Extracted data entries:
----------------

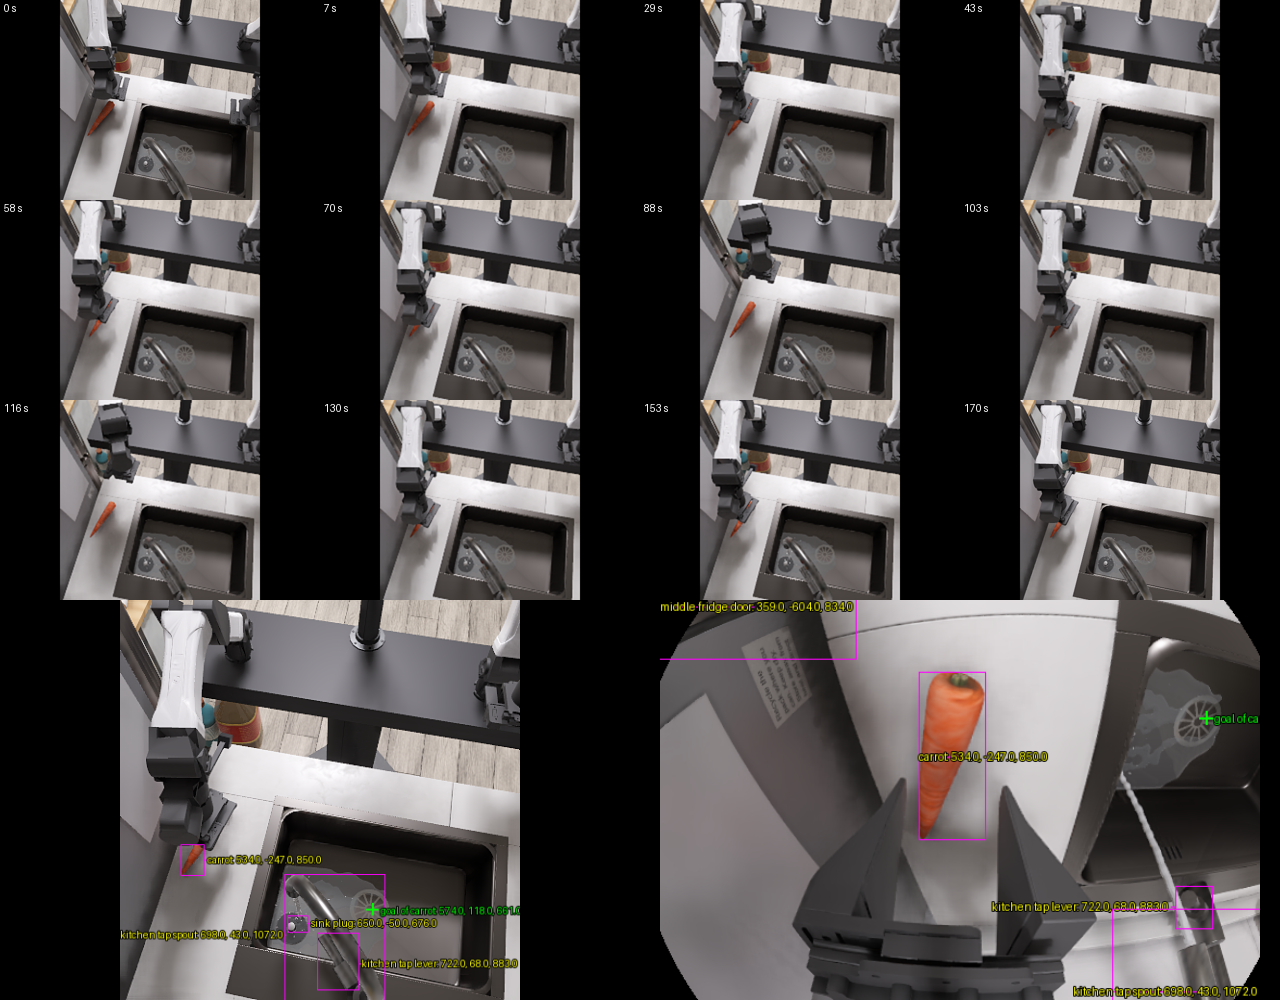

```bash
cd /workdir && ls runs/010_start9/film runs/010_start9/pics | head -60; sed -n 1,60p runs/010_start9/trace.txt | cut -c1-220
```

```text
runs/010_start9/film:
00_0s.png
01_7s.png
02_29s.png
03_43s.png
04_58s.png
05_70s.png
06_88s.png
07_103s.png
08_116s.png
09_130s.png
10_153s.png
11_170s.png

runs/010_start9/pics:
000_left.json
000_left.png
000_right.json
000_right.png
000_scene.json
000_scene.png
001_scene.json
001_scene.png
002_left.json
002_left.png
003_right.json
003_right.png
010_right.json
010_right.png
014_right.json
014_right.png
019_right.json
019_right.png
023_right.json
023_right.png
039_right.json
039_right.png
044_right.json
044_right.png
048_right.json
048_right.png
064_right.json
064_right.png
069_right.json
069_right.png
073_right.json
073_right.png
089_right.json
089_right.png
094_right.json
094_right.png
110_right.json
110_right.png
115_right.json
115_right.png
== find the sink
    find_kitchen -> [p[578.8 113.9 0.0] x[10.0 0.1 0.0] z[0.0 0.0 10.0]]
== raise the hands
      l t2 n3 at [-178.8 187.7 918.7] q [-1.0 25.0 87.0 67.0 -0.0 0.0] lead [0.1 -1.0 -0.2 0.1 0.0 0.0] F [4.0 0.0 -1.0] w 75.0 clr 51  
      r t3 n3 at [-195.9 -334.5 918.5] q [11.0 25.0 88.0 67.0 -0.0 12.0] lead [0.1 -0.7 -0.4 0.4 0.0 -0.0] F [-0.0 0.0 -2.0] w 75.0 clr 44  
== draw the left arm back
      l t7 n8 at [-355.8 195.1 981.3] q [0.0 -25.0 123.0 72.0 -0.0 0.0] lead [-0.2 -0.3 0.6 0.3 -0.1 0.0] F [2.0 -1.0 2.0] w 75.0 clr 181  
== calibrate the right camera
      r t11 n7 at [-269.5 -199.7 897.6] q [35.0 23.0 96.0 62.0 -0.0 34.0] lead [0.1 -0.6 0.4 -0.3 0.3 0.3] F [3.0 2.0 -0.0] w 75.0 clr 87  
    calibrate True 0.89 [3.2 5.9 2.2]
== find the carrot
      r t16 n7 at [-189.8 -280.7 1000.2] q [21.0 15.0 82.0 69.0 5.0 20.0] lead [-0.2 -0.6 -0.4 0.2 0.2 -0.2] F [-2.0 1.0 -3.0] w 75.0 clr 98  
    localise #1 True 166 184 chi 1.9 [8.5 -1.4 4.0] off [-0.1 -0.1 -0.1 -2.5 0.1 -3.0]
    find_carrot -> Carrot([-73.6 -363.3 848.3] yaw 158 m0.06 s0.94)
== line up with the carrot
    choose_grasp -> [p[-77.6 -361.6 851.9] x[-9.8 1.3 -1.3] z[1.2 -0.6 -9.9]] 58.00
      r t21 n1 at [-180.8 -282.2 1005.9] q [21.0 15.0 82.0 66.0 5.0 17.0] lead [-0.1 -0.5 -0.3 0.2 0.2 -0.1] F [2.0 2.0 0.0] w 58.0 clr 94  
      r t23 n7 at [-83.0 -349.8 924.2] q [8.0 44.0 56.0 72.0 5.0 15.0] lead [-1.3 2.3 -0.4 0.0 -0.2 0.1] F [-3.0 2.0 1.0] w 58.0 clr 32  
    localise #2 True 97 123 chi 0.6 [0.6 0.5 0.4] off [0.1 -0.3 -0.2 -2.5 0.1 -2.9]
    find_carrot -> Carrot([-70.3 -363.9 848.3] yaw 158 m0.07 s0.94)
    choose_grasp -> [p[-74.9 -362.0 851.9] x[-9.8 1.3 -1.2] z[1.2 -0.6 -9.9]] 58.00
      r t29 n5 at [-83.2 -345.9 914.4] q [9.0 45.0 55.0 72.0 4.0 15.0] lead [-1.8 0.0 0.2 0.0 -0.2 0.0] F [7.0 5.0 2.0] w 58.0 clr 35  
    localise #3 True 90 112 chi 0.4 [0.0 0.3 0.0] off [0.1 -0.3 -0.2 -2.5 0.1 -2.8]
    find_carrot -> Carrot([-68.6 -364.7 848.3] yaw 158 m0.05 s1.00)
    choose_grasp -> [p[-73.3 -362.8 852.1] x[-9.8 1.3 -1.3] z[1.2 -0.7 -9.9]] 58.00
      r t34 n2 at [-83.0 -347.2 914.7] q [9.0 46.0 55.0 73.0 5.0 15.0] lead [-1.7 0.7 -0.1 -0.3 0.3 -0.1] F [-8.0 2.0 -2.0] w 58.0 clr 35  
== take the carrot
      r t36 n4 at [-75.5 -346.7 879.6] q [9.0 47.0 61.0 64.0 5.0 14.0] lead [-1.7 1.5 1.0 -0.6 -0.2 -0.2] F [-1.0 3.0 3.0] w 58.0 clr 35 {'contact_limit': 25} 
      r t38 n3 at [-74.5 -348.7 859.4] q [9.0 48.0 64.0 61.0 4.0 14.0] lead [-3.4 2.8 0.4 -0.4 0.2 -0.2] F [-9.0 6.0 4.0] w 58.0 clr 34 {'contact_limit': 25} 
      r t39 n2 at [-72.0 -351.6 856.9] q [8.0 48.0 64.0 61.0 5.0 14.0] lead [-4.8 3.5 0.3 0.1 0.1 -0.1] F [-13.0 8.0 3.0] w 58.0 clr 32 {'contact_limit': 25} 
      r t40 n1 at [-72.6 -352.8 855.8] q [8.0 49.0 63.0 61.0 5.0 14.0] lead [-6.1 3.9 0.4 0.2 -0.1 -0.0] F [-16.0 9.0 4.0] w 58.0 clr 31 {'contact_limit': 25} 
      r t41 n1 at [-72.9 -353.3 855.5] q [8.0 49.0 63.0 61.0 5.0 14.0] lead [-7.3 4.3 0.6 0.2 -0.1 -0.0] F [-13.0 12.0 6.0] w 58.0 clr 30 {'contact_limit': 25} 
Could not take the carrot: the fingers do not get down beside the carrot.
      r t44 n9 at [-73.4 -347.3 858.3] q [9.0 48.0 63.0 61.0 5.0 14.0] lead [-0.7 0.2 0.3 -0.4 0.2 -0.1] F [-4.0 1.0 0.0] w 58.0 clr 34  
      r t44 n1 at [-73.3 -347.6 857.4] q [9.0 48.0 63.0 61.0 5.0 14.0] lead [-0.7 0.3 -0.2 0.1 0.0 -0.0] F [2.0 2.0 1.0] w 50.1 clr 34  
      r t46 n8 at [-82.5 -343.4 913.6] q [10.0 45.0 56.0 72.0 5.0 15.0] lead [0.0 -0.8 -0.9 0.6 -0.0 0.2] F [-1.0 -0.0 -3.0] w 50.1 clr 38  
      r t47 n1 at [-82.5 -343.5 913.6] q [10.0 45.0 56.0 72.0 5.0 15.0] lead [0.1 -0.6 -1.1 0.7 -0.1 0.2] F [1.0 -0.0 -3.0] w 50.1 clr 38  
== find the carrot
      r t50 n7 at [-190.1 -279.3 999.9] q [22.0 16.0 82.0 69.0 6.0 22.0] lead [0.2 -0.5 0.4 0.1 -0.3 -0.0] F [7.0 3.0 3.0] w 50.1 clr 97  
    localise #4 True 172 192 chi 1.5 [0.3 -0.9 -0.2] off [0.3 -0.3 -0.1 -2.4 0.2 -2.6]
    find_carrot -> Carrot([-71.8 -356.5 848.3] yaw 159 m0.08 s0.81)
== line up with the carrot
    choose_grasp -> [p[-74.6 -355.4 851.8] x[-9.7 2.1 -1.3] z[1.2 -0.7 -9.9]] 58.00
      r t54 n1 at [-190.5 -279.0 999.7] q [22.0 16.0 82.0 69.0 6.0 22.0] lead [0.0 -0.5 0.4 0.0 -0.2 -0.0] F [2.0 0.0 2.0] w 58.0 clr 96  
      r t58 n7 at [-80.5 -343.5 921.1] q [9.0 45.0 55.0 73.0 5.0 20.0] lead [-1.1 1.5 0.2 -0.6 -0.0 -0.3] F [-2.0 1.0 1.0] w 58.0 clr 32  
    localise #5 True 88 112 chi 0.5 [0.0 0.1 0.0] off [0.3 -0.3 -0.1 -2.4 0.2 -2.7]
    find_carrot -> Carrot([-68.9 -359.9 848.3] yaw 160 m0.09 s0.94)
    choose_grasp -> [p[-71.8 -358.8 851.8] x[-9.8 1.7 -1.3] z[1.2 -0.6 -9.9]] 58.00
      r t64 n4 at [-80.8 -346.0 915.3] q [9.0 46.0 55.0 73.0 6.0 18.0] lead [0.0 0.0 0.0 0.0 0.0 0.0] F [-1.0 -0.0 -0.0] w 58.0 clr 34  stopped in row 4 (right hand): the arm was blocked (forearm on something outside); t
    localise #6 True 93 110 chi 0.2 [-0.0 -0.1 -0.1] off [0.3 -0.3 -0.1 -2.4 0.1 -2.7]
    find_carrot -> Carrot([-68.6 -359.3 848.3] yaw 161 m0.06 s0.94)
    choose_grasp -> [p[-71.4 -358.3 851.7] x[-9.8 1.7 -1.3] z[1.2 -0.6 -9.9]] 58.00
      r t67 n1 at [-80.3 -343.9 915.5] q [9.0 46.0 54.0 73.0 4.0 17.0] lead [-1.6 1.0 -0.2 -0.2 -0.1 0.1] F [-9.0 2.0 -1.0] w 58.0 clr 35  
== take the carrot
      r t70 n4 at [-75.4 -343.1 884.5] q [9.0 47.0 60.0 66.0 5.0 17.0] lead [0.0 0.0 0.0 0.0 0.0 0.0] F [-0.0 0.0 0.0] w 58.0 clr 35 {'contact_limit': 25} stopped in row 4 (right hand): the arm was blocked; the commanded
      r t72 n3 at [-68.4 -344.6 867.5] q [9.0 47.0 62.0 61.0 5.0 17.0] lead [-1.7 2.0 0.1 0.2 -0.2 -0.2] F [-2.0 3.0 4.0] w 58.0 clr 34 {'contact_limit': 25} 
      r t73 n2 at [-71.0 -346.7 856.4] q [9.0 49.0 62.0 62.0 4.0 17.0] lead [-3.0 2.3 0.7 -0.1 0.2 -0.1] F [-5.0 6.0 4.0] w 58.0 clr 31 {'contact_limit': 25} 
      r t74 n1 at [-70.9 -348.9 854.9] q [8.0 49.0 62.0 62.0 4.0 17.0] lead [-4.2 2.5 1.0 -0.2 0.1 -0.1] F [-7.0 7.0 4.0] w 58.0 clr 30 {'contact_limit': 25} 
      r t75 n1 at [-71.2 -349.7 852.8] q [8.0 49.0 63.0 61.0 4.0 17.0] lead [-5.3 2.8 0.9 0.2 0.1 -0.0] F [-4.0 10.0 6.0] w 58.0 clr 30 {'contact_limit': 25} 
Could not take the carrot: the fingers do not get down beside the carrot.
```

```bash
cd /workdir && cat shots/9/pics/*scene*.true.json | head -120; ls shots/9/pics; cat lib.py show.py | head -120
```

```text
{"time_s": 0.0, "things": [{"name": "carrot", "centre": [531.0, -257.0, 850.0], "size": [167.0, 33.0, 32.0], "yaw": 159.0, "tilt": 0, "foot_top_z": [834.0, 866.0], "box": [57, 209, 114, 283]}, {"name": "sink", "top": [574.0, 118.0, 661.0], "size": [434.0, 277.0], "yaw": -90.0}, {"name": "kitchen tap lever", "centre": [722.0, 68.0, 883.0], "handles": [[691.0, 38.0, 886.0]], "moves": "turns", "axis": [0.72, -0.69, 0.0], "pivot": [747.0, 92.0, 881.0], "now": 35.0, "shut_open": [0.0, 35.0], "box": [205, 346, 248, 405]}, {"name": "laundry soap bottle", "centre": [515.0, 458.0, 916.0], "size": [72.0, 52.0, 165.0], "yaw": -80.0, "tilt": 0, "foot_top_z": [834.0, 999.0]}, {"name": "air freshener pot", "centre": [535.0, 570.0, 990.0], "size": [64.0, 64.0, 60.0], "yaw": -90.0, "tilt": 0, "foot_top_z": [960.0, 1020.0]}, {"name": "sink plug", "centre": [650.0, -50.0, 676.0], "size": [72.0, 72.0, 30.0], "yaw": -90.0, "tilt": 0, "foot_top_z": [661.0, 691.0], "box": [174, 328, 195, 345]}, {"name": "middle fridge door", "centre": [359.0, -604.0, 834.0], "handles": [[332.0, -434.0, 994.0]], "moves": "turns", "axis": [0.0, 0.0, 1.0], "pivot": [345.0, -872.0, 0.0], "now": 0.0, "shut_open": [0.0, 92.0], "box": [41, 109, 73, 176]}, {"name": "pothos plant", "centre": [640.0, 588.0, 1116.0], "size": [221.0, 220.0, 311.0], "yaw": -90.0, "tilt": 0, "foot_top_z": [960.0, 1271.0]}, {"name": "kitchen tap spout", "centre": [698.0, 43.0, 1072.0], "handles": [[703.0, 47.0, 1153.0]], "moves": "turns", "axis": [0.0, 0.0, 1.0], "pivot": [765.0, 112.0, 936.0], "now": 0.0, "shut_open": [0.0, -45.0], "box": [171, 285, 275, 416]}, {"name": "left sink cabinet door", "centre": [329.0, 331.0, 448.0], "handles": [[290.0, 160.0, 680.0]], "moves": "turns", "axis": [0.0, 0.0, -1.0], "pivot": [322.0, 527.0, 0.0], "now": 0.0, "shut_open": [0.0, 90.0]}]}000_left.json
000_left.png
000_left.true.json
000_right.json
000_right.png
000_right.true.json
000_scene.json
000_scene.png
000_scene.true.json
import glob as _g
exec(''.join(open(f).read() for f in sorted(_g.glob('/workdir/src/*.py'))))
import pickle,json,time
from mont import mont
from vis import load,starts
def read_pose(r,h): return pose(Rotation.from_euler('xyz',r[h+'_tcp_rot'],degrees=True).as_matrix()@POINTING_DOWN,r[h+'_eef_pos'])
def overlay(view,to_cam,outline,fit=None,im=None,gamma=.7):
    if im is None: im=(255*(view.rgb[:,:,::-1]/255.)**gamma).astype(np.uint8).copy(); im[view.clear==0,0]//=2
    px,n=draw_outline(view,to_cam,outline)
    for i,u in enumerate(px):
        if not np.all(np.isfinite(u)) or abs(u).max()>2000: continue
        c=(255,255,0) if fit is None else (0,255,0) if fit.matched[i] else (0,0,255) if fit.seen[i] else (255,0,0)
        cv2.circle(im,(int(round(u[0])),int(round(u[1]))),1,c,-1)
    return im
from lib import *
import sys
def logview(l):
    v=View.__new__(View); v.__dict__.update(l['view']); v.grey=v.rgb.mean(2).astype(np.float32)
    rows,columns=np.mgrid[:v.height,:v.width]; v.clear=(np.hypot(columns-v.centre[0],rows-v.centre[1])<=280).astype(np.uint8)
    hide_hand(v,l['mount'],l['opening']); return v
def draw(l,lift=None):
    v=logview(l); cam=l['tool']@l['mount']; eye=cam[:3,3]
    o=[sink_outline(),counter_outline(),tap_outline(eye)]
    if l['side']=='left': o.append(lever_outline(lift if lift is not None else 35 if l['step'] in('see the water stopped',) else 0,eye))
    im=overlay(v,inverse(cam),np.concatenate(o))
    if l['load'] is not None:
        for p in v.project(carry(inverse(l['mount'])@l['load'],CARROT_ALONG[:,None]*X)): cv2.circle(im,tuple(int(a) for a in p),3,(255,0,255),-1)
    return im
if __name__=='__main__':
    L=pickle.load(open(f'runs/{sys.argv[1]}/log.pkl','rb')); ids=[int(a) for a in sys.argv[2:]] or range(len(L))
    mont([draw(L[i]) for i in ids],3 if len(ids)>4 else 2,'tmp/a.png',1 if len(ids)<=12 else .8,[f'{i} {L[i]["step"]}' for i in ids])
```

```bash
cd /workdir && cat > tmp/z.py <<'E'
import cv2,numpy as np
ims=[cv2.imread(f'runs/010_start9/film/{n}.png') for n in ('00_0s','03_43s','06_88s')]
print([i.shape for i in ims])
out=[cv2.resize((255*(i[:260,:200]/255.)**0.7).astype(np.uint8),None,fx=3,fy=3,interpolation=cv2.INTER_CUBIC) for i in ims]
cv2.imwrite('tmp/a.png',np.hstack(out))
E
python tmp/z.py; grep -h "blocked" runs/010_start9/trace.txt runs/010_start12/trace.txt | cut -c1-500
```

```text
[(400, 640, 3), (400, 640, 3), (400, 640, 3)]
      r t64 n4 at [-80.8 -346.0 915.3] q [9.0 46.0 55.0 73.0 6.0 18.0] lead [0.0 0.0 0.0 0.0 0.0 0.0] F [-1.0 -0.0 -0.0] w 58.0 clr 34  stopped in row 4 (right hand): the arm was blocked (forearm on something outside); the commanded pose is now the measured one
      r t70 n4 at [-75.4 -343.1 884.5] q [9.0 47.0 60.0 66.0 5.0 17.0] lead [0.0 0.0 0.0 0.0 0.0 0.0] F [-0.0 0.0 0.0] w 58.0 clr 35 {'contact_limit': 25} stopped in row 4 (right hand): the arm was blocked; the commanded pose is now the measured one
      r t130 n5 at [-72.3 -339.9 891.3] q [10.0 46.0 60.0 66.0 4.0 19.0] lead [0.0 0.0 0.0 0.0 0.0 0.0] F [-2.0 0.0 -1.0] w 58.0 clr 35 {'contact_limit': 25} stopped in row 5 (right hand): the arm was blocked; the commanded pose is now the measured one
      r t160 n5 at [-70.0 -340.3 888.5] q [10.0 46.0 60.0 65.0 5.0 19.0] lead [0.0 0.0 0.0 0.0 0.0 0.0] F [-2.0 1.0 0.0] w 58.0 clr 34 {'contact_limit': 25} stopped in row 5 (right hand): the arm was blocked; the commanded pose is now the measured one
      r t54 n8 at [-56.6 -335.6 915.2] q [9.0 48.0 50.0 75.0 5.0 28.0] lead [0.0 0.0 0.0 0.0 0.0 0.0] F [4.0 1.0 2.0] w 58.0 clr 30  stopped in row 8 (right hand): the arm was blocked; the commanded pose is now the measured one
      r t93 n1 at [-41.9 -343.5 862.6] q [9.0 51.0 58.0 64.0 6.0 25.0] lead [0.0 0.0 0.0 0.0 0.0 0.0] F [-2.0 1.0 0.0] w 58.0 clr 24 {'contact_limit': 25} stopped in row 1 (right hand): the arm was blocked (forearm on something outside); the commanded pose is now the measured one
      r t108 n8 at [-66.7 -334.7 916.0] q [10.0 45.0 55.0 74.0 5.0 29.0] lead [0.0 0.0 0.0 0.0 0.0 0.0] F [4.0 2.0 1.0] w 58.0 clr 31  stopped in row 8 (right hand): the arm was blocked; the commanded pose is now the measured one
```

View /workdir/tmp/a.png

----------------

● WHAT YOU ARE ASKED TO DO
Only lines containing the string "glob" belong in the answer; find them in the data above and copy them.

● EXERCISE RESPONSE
import glob as _g
exec(''.join(open(f).read() for f in sorted(_g.glob('/workdir/src/*.py'))))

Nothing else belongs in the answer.